The Organization for Economic Cooperation and Development (OECD) has projected that South Korea’s potential growth rate will fall below 2 percent for the first time this year, reaching only 1.9 percent. This follows earlier projections by domestic institutions, such as the Korea Development Institute (KDI) and the National Assembly Budget Office, which had already lowered the country’s potential growth rate to the one percent range. This marks the first time the OECD has warned of South Korea’s potential growth rate plunging into the one percent range. Notably, the OECD expects the potential growth rate, which was still around 2.2 percent as recently as last year, to drop sharply by 0.3 percentage points this year alone. This indicates that the country’s fundamental economic strength is being depleted at a rapid pace.
The potential growth rate refers to the maximum rate of economic growth a country can achieve by utilizing all its productive factors, such as labor, capital, and technology, without triggering inflation. While it is natural for the potential growth rate to slow as an economy matures, South Korea’s decline has been alarmingly steep. Since the 2000s, the country has been unable to escape a pattern of its potential growth rate dropping by one percentage point every five years. South Korea has even fallen behind the U.S., whose economy is 15 times larger, and has been unable to catch up for several years. Among the G7 countries, only Japan, which is mired in its own “Lost Three Decades,” has experienced a decline in potential growth rate comparable to South Korea’s since 2021.

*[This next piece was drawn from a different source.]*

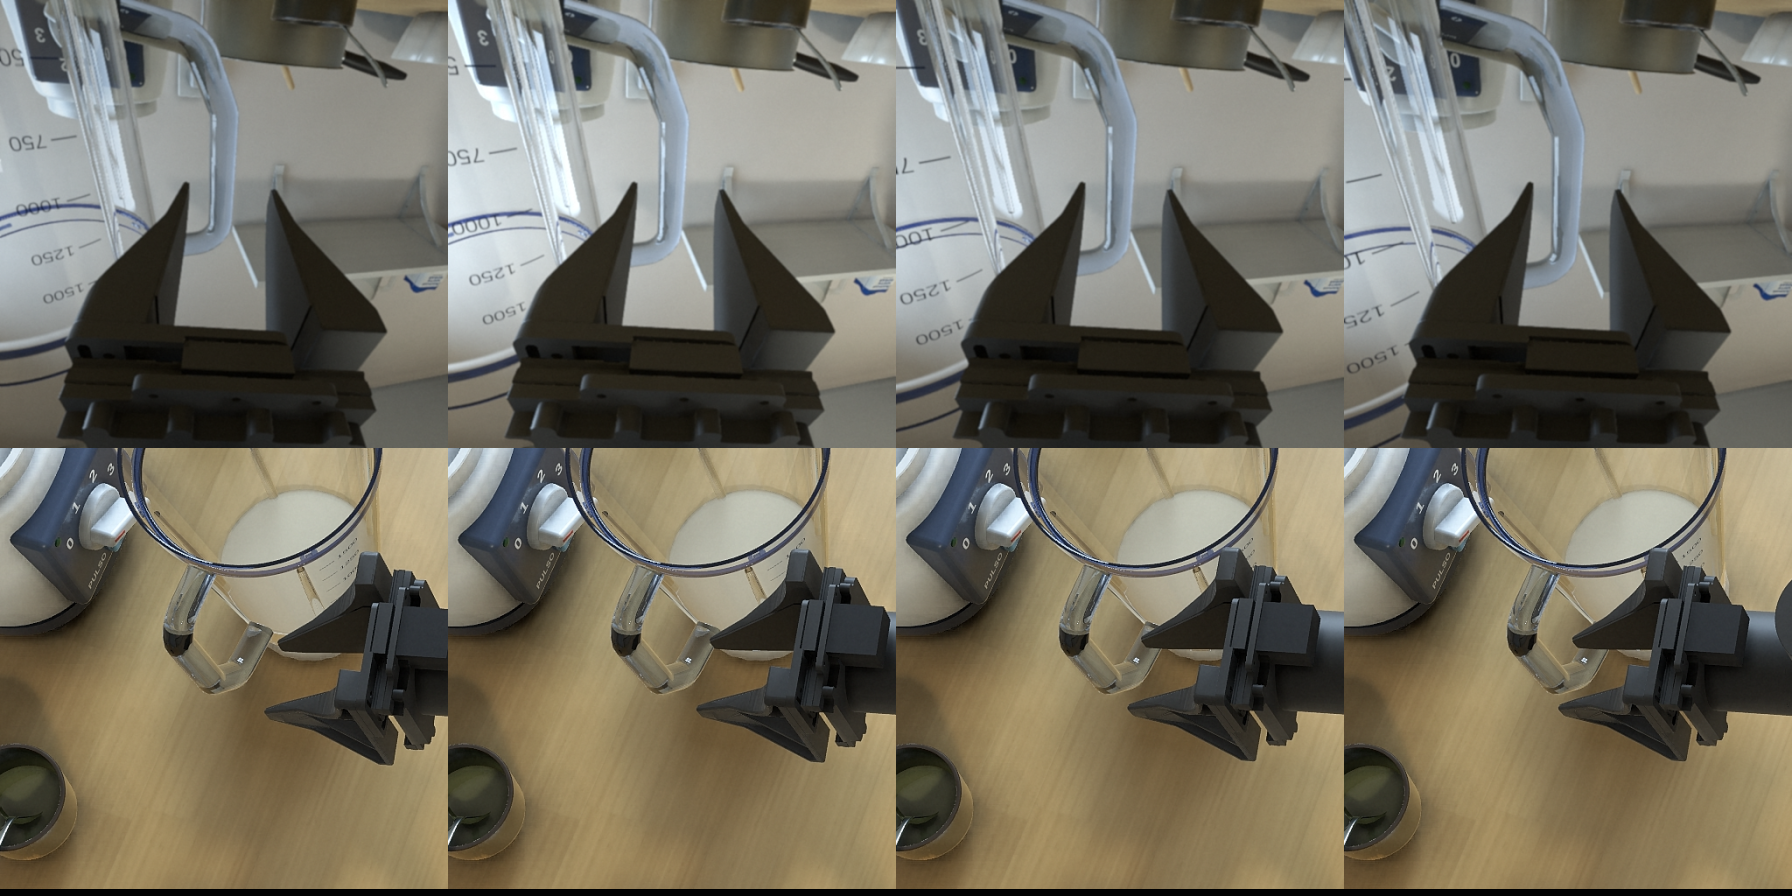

This situation is attributed to South Korea’s failure to address its low birth rates, aging population, and the need to fundamentally overhaul its economic structure through structural reforms. Aside from the externally forced reforms during the Asian financial crisis, the country has rarely undertaken meaningful structural reform. Successive administrations have pledged reforms in labor, education, pensions, and regulatory innovation, but many of these efforts have remained mere rhetoric. As a result, despite a shrinking workforce due to low birth rates and an aging population, as well as declining capital investment, South Korea’s high-cost, low-efficiency economic structure has persisted. Consequently, the country’s labor productivity ranks near the bottom, 33rd out of 38 OECD countries. Moreover, South Korea has failed to cultivate new industries that could become growth engines, leaving its export structure stagnant for the past 20 years.
Meanwhile, major advanced economies, including the U.S., which raised its potential growth rate to 2.5 percent last year, have successfully reversed declines through technological innovation and flexible labor market policies. South Korea, too, must create conditions that enable innovative companies to pioneer new markets and improve productivity by overhauling wage systems and easing rigid labor regulations. Now is not the time to focus on issues like revising the Yellow Envelope Act or introducing a 4.5-day workweek, as these could hinder corporate innovation and growth. With the global economic landscape being reshaped by the AI revolution and the tariff wars initiated by the Trump administration, this moment could be South Korea’s last chance to restructure its industrial base and implement structural reforms.